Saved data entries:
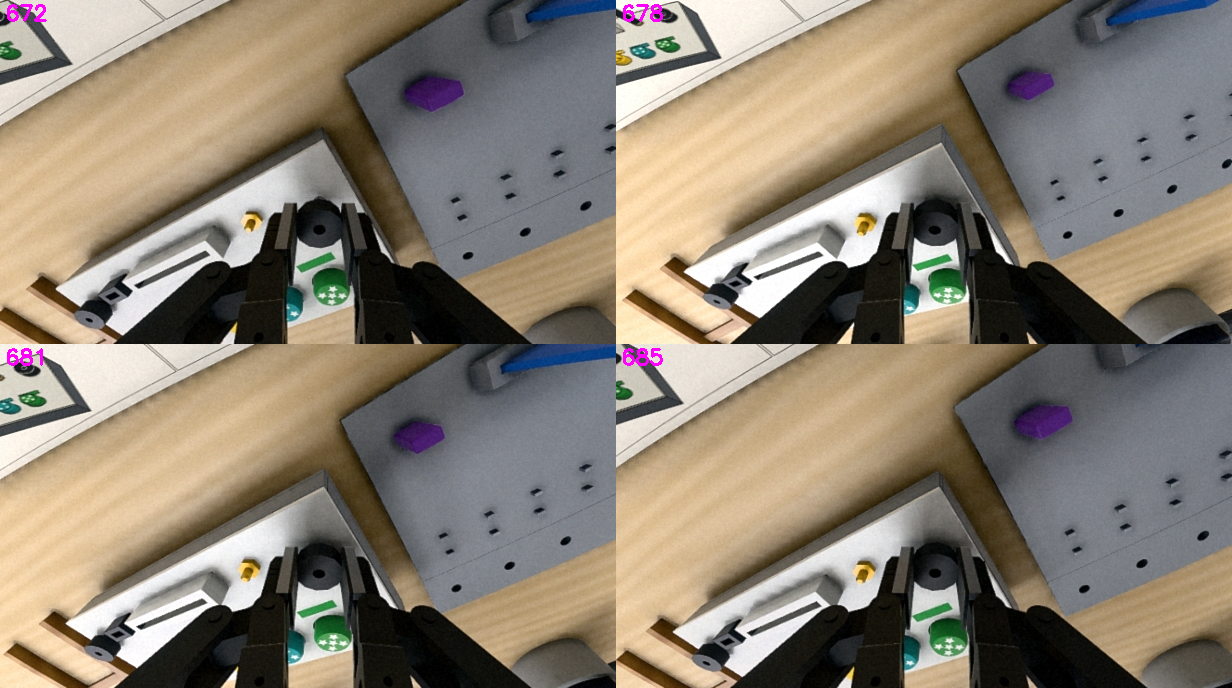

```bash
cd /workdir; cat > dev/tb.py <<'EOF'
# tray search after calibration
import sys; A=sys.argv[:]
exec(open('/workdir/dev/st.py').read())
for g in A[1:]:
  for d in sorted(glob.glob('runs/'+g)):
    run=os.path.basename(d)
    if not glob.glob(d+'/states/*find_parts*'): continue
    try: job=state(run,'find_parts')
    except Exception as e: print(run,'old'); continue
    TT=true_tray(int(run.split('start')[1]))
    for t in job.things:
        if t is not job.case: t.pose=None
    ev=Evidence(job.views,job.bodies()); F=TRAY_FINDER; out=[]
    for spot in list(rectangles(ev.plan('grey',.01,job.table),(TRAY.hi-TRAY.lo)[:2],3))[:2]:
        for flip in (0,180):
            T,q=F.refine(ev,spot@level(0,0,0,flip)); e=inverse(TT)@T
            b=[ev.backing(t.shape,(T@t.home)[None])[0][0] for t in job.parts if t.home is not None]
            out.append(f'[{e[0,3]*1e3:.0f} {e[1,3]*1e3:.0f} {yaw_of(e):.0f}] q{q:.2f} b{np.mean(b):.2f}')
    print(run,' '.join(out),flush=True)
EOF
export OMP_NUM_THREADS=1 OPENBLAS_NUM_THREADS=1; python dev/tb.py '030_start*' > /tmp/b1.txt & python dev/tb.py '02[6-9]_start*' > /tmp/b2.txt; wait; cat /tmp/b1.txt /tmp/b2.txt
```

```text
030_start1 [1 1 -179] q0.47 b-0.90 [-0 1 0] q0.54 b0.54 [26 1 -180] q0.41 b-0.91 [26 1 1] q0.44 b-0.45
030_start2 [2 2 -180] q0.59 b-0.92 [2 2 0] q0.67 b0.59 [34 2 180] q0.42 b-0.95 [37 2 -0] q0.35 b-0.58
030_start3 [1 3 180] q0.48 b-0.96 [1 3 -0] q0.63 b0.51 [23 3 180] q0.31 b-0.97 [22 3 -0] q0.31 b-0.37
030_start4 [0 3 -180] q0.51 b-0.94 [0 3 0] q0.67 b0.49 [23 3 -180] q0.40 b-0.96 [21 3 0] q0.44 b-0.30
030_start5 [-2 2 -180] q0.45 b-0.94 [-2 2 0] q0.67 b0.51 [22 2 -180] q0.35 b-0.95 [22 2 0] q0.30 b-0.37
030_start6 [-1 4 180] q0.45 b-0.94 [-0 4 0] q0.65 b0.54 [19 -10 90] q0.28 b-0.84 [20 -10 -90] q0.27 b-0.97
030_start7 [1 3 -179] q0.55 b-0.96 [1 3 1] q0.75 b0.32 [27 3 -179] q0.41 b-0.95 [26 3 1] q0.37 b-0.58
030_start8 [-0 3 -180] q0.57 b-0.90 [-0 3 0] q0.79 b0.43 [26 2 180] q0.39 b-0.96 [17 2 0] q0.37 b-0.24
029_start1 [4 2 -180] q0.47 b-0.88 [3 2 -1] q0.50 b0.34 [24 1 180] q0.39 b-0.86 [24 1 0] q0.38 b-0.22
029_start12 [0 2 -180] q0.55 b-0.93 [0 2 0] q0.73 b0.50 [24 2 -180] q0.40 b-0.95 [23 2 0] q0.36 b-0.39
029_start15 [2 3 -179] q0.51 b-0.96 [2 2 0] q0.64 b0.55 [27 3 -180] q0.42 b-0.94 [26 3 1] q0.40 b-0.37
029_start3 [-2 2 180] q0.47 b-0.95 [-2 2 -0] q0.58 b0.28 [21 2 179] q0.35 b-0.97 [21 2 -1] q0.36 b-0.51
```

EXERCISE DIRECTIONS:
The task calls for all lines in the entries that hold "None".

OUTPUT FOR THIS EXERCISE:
        if t is not job.case: t.pose=None
            b=[ev.backing(t.shape,(T@t.home)[None])[0][0] for t in job.parts if t.home is not None]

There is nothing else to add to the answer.